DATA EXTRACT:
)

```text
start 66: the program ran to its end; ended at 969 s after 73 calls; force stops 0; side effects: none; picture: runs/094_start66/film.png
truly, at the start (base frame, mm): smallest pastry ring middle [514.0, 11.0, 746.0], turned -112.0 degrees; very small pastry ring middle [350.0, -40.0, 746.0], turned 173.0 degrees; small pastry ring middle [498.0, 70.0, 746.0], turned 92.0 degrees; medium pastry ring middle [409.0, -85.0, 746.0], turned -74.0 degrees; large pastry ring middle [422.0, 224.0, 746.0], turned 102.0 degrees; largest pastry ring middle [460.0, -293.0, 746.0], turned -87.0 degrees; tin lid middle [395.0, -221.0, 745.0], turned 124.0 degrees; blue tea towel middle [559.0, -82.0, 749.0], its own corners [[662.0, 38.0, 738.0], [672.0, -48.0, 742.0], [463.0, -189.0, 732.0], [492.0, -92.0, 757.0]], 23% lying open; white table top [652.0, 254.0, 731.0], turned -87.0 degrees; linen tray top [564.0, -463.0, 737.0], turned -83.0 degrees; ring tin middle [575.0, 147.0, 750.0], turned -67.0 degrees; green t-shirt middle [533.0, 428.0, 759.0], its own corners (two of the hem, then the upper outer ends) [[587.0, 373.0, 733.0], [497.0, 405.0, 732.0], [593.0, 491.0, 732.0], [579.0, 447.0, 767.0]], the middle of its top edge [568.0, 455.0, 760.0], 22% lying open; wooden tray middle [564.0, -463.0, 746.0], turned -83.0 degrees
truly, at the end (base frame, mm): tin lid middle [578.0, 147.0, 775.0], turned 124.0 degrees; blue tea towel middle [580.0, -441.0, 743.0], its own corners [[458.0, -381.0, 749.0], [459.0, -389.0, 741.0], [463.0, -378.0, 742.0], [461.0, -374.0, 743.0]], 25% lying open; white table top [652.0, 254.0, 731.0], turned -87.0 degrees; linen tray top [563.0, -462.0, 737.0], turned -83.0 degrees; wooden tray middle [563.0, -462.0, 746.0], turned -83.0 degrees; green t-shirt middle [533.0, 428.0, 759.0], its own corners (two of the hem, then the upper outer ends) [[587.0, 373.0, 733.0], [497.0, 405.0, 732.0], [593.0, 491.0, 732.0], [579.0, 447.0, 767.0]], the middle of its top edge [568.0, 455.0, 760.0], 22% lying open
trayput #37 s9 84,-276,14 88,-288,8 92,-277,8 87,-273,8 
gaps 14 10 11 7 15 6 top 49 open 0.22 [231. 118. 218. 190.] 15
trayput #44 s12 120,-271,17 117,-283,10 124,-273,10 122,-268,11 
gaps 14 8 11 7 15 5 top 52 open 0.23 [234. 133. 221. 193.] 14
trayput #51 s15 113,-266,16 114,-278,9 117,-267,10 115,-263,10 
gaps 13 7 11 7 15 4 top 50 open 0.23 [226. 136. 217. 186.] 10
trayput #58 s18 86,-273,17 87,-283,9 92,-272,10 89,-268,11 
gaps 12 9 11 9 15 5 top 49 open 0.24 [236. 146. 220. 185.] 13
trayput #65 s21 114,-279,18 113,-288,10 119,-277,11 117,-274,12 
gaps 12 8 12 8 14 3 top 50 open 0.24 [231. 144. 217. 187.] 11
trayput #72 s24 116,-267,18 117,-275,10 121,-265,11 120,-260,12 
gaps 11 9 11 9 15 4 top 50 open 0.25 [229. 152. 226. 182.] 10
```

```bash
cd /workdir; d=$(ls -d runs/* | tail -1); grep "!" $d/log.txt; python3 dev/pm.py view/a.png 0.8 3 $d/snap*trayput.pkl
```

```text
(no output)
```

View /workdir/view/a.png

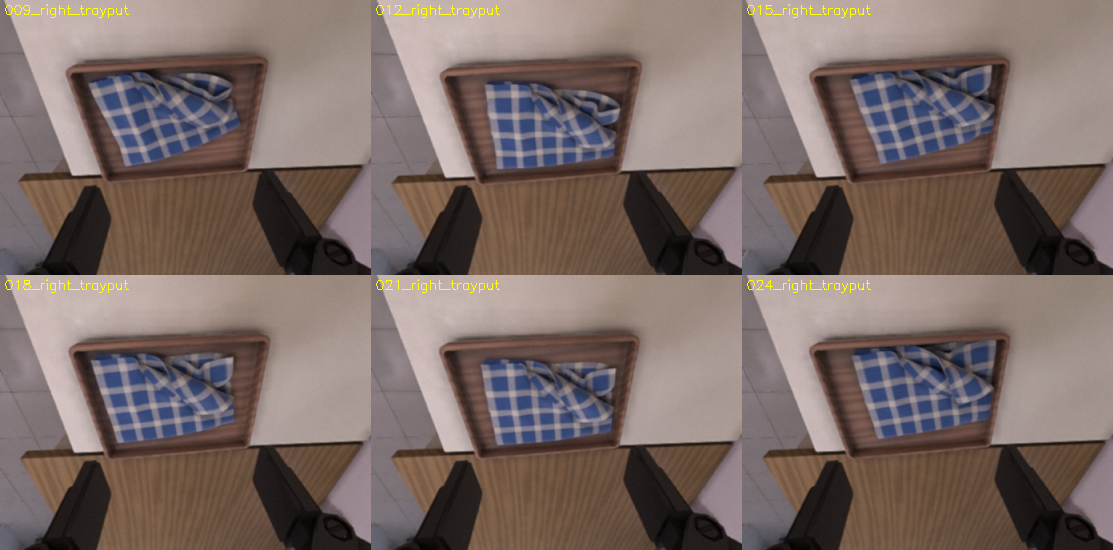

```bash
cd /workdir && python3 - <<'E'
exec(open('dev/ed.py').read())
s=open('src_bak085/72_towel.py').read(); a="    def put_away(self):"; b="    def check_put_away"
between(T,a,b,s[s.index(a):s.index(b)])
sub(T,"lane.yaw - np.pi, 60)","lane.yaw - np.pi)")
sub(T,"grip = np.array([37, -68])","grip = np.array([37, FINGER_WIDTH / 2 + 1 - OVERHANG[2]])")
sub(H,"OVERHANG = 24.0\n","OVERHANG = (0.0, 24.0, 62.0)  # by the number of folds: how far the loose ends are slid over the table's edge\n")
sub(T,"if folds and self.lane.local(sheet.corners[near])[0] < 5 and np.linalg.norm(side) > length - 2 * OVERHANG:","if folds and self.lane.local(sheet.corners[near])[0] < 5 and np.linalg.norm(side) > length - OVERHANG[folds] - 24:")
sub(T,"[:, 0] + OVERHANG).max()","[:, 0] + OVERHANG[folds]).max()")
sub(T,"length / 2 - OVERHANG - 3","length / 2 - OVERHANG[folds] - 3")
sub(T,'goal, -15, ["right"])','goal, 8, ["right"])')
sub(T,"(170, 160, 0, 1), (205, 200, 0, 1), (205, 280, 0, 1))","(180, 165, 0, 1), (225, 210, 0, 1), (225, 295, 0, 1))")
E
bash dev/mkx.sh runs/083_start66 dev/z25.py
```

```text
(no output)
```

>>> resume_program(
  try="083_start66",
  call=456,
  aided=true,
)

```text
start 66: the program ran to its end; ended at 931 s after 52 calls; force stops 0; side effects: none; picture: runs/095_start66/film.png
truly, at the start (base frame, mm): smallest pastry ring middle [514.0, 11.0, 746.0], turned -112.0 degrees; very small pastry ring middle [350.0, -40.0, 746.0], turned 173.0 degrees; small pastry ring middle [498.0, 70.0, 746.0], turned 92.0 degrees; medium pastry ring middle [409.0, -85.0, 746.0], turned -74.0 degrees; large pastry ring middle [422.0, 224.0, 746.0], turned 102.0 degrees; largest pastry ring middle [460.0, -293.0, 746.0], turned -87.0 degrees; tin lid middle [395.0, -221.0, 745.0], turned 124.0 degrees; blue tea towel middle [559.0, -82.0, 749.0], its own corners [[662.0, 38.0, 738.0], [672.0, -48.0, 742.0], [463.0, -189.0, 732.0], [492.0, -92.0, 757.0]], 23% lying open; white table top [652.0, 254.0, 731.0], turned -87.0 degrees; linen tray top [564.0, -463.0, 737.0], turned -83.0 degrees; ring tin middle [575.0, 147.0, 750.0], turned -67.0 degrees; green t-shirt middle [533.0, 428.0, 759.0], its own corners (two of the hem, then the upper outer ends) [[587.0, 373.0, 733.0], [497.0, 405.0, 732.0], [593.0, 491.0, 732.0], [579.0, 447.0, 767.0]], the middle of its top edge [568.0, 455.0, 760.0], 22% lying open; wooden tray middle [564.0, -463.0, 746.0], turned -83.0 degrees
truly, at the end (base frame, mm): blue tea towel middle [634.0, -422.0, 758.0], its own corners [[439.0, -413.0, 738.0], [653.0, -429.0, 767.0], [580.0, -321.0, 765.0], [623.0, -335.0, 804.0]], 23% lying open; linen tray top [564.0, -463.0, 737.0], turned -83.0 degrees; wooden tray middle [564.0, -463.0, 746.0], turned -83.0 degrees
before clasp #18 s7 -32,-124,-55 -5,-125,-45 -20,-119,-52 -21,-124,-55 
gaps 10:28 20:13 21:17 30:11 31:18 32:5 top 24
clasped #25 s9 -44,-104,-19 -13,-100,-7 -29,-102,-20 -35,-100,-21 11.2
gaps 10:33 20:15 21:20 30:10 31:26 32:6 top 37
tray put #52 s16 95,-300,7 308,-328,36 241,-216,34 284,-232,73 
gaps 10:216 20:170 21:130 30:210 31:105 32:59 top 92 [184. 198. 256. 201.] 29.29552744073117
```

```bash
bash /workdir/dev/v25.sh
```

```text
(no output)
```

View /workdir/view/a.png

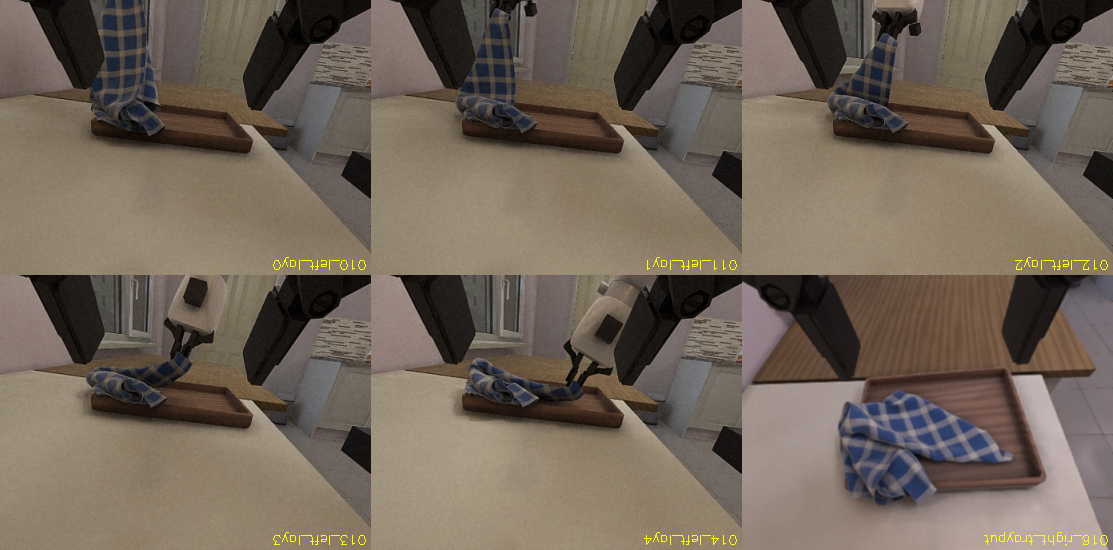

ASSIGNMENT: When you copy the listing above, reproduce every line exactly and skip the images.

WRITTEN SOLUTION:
)

```text
start 66: the program ran to its end; ended at 969 s after 73 calls; force stops 0; side effects: none; picture: runs/094_start66/film.png
truly, at the start (base frame, mm): smallest pastry ring middle [514.0, 11.0, 746.0], turned -112.0 degrees; very small pastry ring middle [350.0, -40.0, 746.0], turned 173.0 degrees; small pastry ring middle [498.0, 70.0, 746.0], turned 92.0 degrees; medium pastry ring middle [409.0, -85.0, 746.0], turned -74.0 degrees; large pastry ring middle [422.0, 224.0, 746.0], turned 102.0 degrees; largest pastry ring middle [460.0, -293.0, 746.0], turned -87.0 degrees; tin lid middle [395.0, -221.0, 745.0], turned 124.0 degrees; blue tea towel middle [559.0, -82.0, 749.0], its own corners [[662.0, 38.0, 738.0], [672.0, -48.0, 742.0], [463.0, -189.0, 732.0], [492.0, -92.0, 757.0]], 23% lying open; white table top [652.0, 254.0, 731.0], turned -87.0 degrees; linen tray top [564.0, -463.0, 737.0], turned -83.0 degrees; ring tin middle [575.0, 147.0, 750.0], turned -67.0 degrees; green t-shirt middle [533.0, 428.0, 759.0], its own corners (two of the hem, then the upper outer ends) [[587.0, 373.0, 733.0], [497.0, 405.0, 732.0], [593.0, 491.0, 732.0], [579.0, 447.0, 767.0]], the middle of its top edge [568.0, 455.0, 760.0], 22% lying open; wooden tray middle [564.0, -463.0, 746.0], turned -83.0 degrees
truly, at the end (base frame, mm): tin lid middle [578.0, 147.0, 775.0], turned 124.0 degrees; blue tea towel middle [580.0, -441.0, 743.0], its own corners [[458.0, -381.0, 749.0], [459.0, -389.0, 741.0], [463.0, -378.0, 742.0], [461.0, -374.0, 743.0]], 25% lying open; white table top [652.0, 254.0, 731.0], turned -87.0 degrees; linen tray top [563.0, -462.0, 737.0], turned -83.0 degrees; wooden tray middle [563.0, -462.0, 746.0], turned -83.0 degrees; green t-shirt middle [533.0, 428.0, 759.0], its own corners (two of the hem, then the upper outer ends) [[587.0, 373.0, 733.0], [497.0, 405.0, 732.0], [593.0, 491.0, 732.0], [579.0, 447.0, 767.0]], the middle of its top edge [568.0, 455.0, 760.0], 22% lying open
trayput #37 s9 84,-276,14 88,-288,8 92,-277,8 87,-273,8 
gaps 14 10 11 7 15 6 top 49 open 0.22 [231. 118. 218. 190.] 15
trayput #44 s12 120,-271,17 117,-283,10 124,-273,10 122,-268,11 
gaps 14 8 11 7 15 5 top 52 open 0.23 [234. 133. 221. 193.] 14
trayput #51 s15 113,-266,16 114,-278,9 117,-267,10 115,-263,10 
gaps 13 7 11 7 15 4 top 50 open 0.23 [226. 136. 217. 186.] 10
trayput #58 s18 86,-273,17 87,-283,9 92,-272,10 89,-268,11 
gaps 12 9 11 9 15 5 top 49 open 0.24 [236. 146. 220. 185.] 13
trayput #65 s21 114,-279,18 113,-288,10 119,-277,11 117,-274,12 
gaps 12 8 12 8 14 3 top 50 open 0.24 [231. 144. 217. 187.] 11
trayput #72 s24 116,-267,18 117,-275,10 121,-265,11 120,-260,12 
gaps 11 9 11 9 15 4 top 50 open 0.25 [229. 152. 226. 182.] 10
```

```bash
cd /workdir; d=$(ls -d runs/* | tail -1); grep "!" $d/log.txt; python3 dev/pm.py view/a.png 0.8 3 $d/snap*trayput.pkl
```

```text
(no output)
```

View /workdir/view/a.png


```bash
cd /workdir && python3 - <<'E'
exec(open('dev/ed.py').read())
s=open('src_bak085/72_towel.py').read(); a="    def put_away(self):"; b="    def check_put_away"
between(T,a,b,s[s.index(a):s.index(b)])
sub(T,"lane.yaw - np.pi, 60)","lane.yaw - np.pi)")
sub(T,"grip = np.array([37, -68])","grip = np.array([37, FINGER_WIDTH / 2 + 1 - OVERHANG[2]])")
sub(H,"OVERHANG = 24.0\n","OVERHANG = (0.0, 24.0, 62.0)  # by the number of folds: how far the loose ends are slid over the table's edge\n")
sub(T,"if folds and self.lane.local(sheet.corners[near])[0] < 5 and np.linalg.norm(side) > length - 2 * OVERHANG:","if folds and self.lane.local(sheet.corners[near])[0] < 5 and np.linalg.norm(side) > length - OVERHANG[folds] - 24:")
sub(T,"[:, 0] + OVERHANG).max()","[:, 0] + OVERHANG[folds]).max()")
sub(T,"length / 2 - OVERHANG - 3","length / 2 - OVERHANG[folds] - 3")
sub(T,'goal, -15, ["right"])','goal, 8, ["right"])')
sub(T,"(170, 160, 0, 1), (205, 200, 0, 1), (205, 280, 0, 1))","(180, 165, 0, 1), (225, 210, 0, 1), (225, 295, 0, 1))")
E
bash dev/mkx.sh runs/083_start66 dev/z25.py
```

```text
(no output)
```

>>> resume_program(
  try="083_start66",
  call=456,
  aided=true,
)

```text
start 66: the program ran to its end; ended at 931 s after 52 calls; force stops 0; side effects: none; picture: runs/095_start66/film.png
truly, at the start (base frame, mm): smallest pastry ring middle [514.0, 11.0, 746.0], turned -112.0 degrees; very small pastry ring middle [350.0, -40.0, 746.0], turned 173.0 degrees; small pastry ring middle [498.0, 70.0, 746.0], turned 92.0 degrees; medium pastry ring middle [409.0, -85.0, 746.0], turned -74.0 degrees; large pastry ring middle [422.0, 224.0, 746.0], turned 102.0 degrees; largest pastry ring middle [460.0, -293.0, 746.0], turned -87.0 degrees; tin lid middle [395.0, -221.0, 745.0], turned 124.0 degrees; blue tea towel middle [559.0, -82.0, 749.0], its own corners [[662.0, 38.0, 738.0], [672.0, -48.0, 742.0], [463.0, -189.0, 732.0], [492.0, -92.0, 757.0]], 23% lying open; white table top [652.0, 254.0, 731.0], turned -87.0 degrees; linen tray top [564.0, -463.0, 737.0], turned -83.0 degrees; ring tin middle [575.0, 147.0, 750.0], turned -67.0 degrees; green t-shirt middle [533.0, 428.0, 759.0], its own corners (two of the hem, then the upper outer ends) [[587.0, 373.0, 733.0], [497.0, 405.0, 732.0], [593.0, 491.0, 732.0], [579.0, 447.0, 767.0]], the middle of its top edge [568.0, 455.0, 760.0], 22% lying open; wooden tray middle [564.0, -463.0, 746.0], turned -83.0 degrees
truly, at the end (base frame, mm): blue tea towel middle [634.0, -422.0, 758.0], its own corners [[439.0, -413.0, 738.0], [653.0, -429.0, 767.0], [580.0, -321.0, 765.0], [623.0, -335.0, 804.0]], 23% lying open; linen tray top [564.0, -463.0, 737.0], turned -83.0 degrees; wooden tray middle [564.0, -463.0, 746.0], turned -83.0 degrees
before clasp #18 s7 -32,-124,-55 -5,-125,-45 -20,-119,-52 -21,-124,-55 
gaps 10:28 20:13 21:17 30:11 31:18 32:5 top 24
clasped #25 s9 -44,-104,-19 -13,-100,-7 -29,-102,-20 -35,-100,-21 11.2
gaps 10:33 20:15 21:20 30:10 31:26 32:6 top 37
tray put #52 s16 95,-300,7 308,-328,36 241,-216,34 284,-232,73 
gaps 10:216 20:170 21:130 30:210 31:105 32:59 top 92 [184. 198. 256. 201.] 29.29552744073117
```

```bash
bash /workdir/dev/v25.sh
```

```text
(no output)
```

View /workdir/view/a.png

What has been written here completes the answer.